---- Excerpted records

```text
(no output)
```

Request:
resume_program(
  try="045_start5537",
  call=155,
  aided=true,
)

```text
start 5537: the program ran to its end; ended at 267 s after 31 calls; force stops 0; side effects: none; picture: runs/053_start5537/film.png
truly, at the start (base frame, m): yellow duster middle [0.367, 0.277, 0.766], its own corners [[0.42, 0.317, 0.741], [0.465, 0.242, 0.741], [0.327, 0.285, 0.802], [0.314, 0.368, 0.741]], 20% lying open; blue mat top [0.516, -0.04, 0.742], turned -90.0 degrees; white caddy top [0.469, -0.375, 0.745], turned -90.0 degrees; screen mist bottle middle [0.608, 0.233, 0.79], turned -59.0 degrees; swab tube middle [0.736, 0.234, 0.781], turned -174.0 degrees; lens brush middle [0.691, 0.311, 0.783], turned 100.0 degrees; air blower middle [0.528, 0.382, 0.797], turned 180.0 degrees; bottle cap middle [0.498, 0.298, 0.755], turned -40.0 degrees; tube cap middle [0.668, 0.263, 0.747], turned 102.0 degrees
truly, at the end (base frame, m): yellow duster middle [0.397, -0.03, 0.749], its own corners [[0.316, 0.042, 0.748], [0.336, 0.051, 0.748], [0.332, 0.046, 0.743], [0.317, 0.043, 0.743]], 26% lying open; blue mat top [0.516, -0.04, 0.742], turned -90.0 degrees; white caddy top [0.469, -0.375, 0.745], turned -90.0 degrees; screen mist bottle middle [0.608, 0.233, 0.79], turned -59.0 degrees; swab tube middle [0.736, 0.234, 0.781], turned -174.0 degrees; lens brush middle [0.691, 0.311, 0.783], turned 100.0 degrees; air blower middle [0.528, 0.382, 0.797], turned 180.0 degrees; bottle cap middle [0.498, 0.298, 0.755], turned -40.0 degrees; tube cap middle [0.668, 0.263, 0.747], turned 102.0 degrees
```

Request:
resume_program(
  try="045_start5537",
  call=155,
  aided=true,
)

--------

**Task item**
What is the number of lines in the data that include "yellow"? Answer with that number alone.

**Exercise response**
2